Het treedt op als gevolg van de introductie in het lichaam van de ontvanger van cellen van het immuunsysteem van de donor, T-lymfocyten en NK-cellen, die de resterende kankercellen in het lichaam van de ontvanger herkennen en vernietigen.
Mucositis
Ontsteking van het maagdarmslijmvlies is de meest voorkomende complicatie die wordt waargenomen bij patiënten die een beenmergtransplantatie ondergaan, veroorzaakt door intensieve chemotherapie voorafgaand aan de operatie.
De belangrijkste symptomen zijn meerdere mondzweren, misselijkheid, pijnlijke buikkrampen en diarree. Vanwege hevige pijn bij het slikken, is het essentieel om parenterale voeding te starten.
Ernstige pancytopenie
Patiënten die een beenmergtransplantatie ondergaan, rapporteren vaak een verminderd aantal van alle perifere bloedtellingen, dwz rode bloedcellen, leukocyten en bloedplaatjes. Dit kan resulteren in het optreden van:
- ernstige, levensbedreigende bloedarmoede waarvoor een transfusie van RBC (geconcentreerde rode bloedcellen) nodig is
- bloedstollingsstoornissen, gemanifesteerd afhankelijk van de mate van trombocytopenie: ecchymose, bloeding, bloeding uit neus of oren
- ernstige bacteriële, schimmel- of virale infecties, die de toediening van respectievelijk antibiotica, antischimmelmiddelen of antivirale middelen vereisen
Infecties
Door verminderde immuniteit zijn mensen na beenmergstamceltransplantatie vatbaarder voor bacteriële en virale infecties, evenals voor schimmelinfecties. De meest voorkomende pathogenen bij ontvangers zijn:
- bacteriën: pneumokokken,Hemophilus influenzae
- virussen: cytomegalovirus, virussen uit de groepHerpes
- schimmels:Candida ,Aspergillus ,Pneumocystis carinii
Afstoting van getransplanteerd beenmerg
Afstoting van een beenmergtransplantaat is een ernstige complicatie die wordt gezien bij ontvangers van een transplantatieallogeen, komt niet voor bij autologe ontvangers van een transplantaat (eigen beenmerg afgenomen voor intensieve behandeling)

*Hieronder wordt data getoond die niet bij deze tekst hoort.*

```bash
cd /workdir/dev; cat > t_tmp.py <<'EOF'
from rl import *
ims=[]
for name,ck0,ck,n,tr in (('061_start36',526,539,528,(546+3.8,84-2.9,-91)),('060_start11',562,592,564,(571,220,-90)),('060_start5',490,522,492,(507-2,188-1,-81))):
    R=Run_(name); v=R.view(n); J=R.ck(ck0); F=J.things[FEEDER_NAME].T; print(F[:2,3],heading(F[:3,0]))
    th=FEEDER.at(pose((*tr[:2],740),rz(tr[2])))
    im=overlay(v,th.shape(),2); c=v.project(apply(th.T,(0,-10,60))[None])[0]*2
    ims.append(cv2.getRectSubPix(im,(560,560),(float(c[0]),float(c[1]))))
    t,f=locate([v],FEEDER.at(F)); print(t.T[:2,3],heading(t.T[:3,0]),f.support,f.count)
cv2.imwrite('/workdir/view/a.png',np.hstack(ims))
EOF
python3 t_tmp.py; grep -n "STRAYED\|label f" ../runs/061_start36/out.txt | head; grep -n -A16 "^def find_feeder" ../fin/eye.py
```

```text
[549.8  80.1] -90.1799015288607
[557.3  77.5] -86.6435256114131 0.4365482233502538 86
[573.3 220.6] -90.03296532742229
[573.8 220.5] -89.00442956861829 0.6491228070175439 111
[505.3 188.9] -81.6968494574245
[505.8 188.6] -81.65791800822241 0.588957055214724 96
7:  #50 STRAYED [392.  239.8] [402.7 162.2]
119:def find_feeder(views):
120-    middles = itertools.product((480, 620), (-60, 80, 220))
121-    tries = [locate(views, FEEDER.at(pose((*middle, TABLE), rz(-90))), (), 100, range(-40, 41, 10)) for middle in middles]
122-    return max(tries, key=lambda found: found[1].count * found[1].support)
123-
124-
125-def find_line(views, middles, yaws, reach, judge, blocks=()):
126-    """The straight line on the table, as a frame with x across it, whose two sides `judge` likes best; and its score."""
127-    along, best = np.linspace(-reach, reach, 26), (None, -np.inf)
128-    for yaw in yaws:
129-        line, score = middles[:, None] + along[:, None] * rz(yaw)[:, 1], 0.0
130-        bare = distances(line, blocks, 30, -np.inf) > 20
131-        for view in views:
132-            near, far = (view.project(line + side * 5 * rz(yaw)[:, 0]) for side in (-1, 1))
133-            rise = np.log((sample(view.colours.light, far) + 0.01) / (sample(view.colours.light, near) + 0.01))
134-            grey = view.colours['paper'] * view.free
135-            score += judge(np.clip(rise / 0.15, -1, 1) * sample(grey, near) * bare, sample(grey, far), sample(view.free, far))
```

Dit is een situatie waarin de getransplanteerde hematopoëtische stamcellen niet beginnen te prolifereren en differentiëren, d.w.z. het proces van hematopoëse begint niet.
Prognose van transplantatiepatiënten
Recidieven van de ziekte zijn in de literatuur veel vaker gemeld bij autograft-ontvangers dan bij allograft-ontvangers. Dit heeft waarschijnlijk te maken met het feit dat bij eigen beenmergtransplantatie geen graft-versus leukemiereacties werden waargenomen, waarvan de opvoeding zeer gunstig is.